Browsing The Letters of J. R. R. Tolkien yesterday, I came across two passages of interest. The first, from letter 209 to Robert Murray, S.J. (4 May 1958) relates to my previous posts on 'enthusiasm':
"We do not know the 'original' meaning of any word, still less the meaning of its basic element (sc. the part it shares with or seems to share with other related words: once called its 'root'): there is always a lost past. Thus we do not know the original meaning of θεος or deus or god. We can, of course, make some guesses about the formation of these quite distinct words, and then try to generalize a basic meaning from the senses shown by their relatives - but I do not think we shall necessarily by that way get any nearer to the idea 'god' at any actual moment in any language using one of those words. It is an odd fact that English dizzy (olim dysig) and giddy (olim gydig) seem related to θεος and god respectively. In English they once meant 'irrational', and now 'vertiginous', but that does not help much (except to cause us to reflect that there was a long past before θεος or god reached their forms or senses and equally queer changes may have gone on in unrecorded ages). We may, of course, guess that we have a romte effect of primitive ideas of 'inspiration' (to the 18th C an enthusiast was much what an Anglo-Saxon would have called a dysiga! But that is not of much theological use? We are faced by endless minute parallels to the mystery of the incarnation. Is not the idea of god ultimately independent of the ways by which a word for it has come to be?..."
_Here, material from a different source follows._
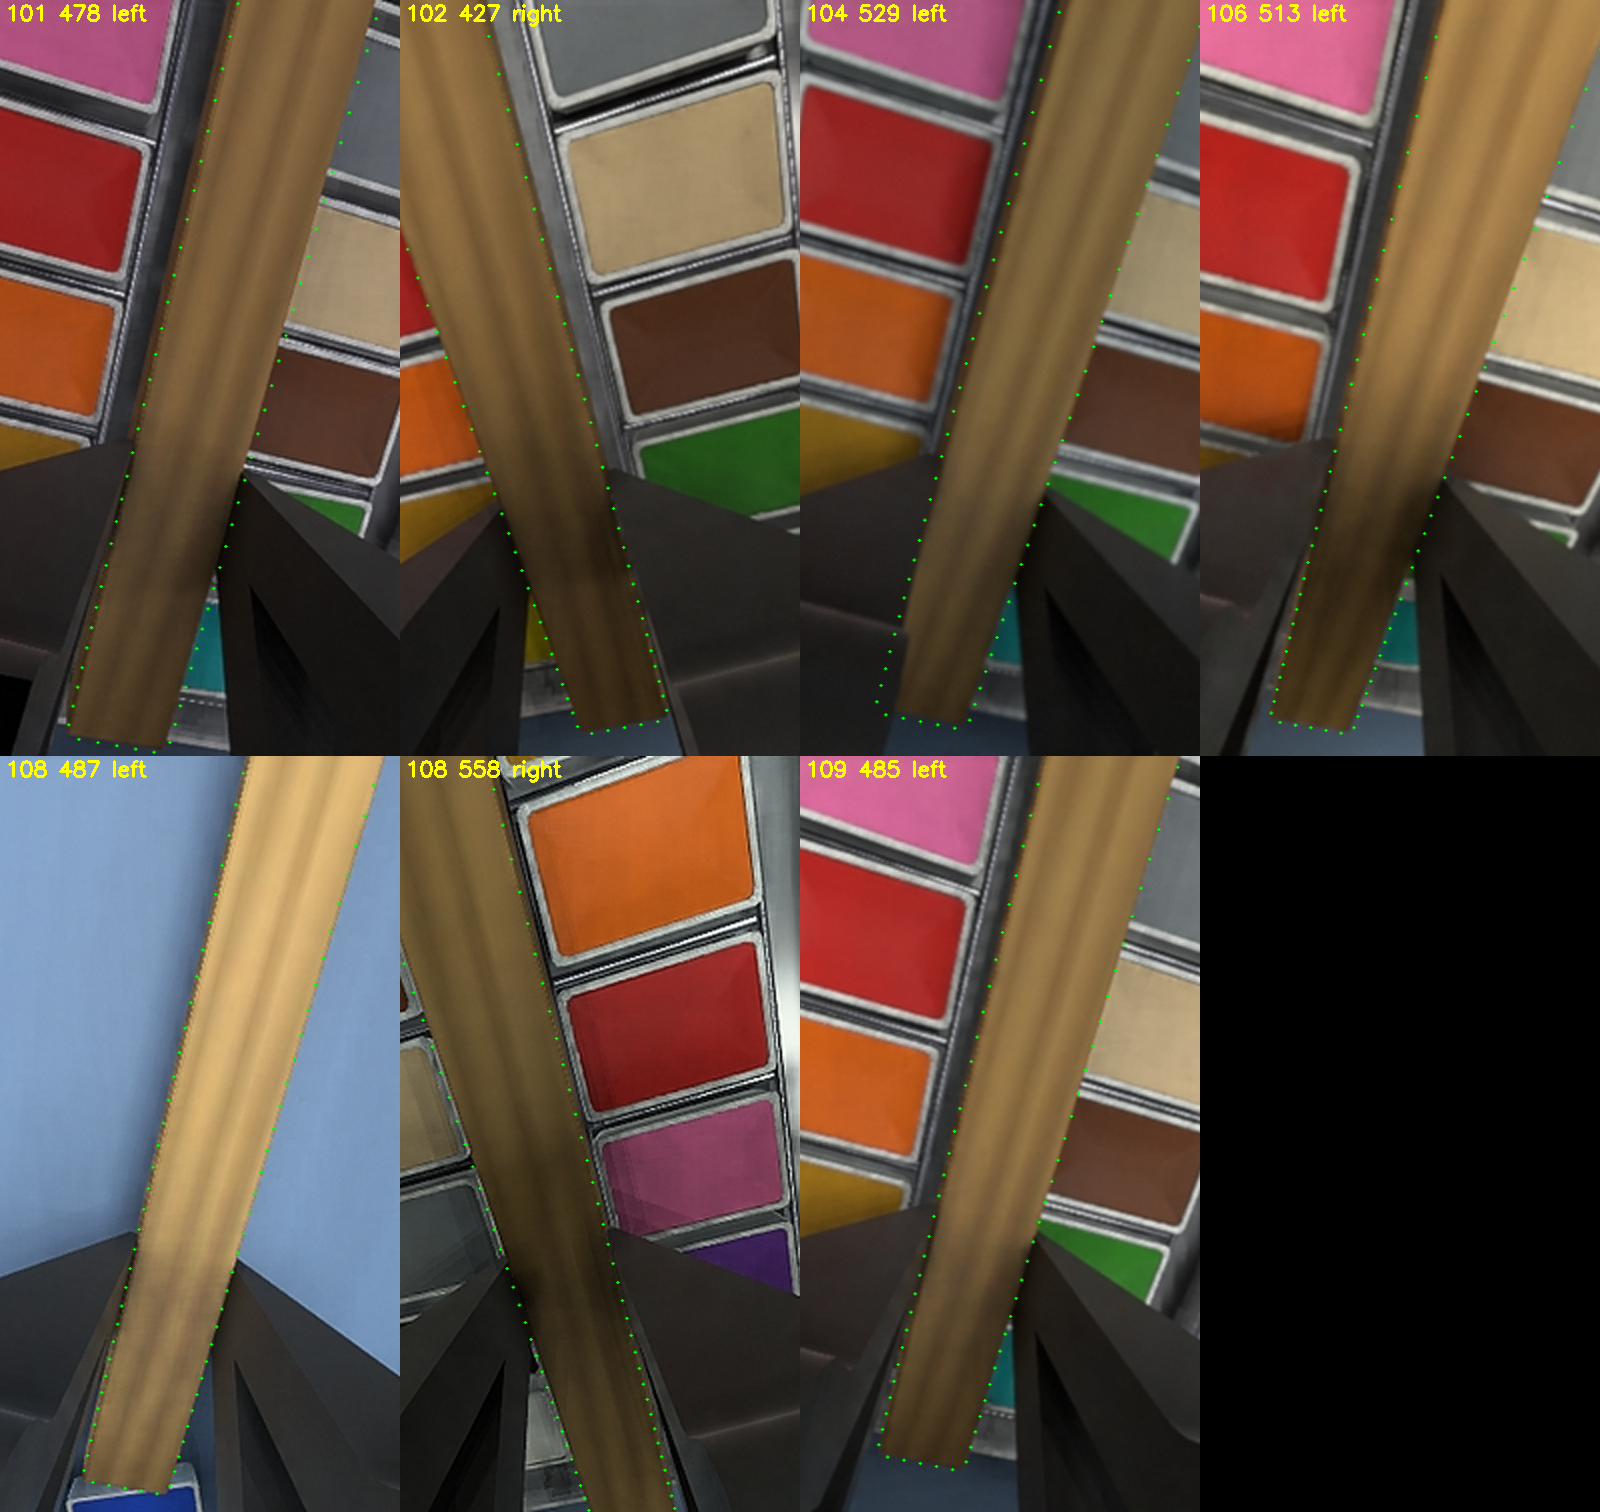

In addition to the brief comment about enthusiasm, the passage is interesting for its (more or less) Augustinian view of language.
The second passage is on synonyms. In the course of arguing that children should be exposed to a richer vocabulary than they often are, he notes:
"And the meaning of fine words cannot be made 'obvious', for it is not obvious to any one: least of all to adults, who have stopped listening to the sound because they think they know the meaning. They think argent 'means' silver. But it does not. It and silver have a reference to x or chem. Ag, but in each x is clothed in a totally idfferent phonetic incarnation: x+y or x+z; and these do not have the same meaning, not only because they sound different and so arouse different responses, but also because they are not in fact used when talking about Ag. in the same way. It is better, I think, at any rate to begin with, to hear 'argent' as a sound only (z without x) in a poetic context, than to think 'it only means silver'. There is some chance then that you may like it for itself, and later learn to appreciate the heraldic overtones it has, in addition to its own peculiar sound, which 'silver' has not."
This second passage is from letter 234 to Jane Neave. (The references are to The Letters of J. R. R. Tolkien, Carpenter and [Christopher] Tolkien, eds., Harpor Collins: London, 1990.)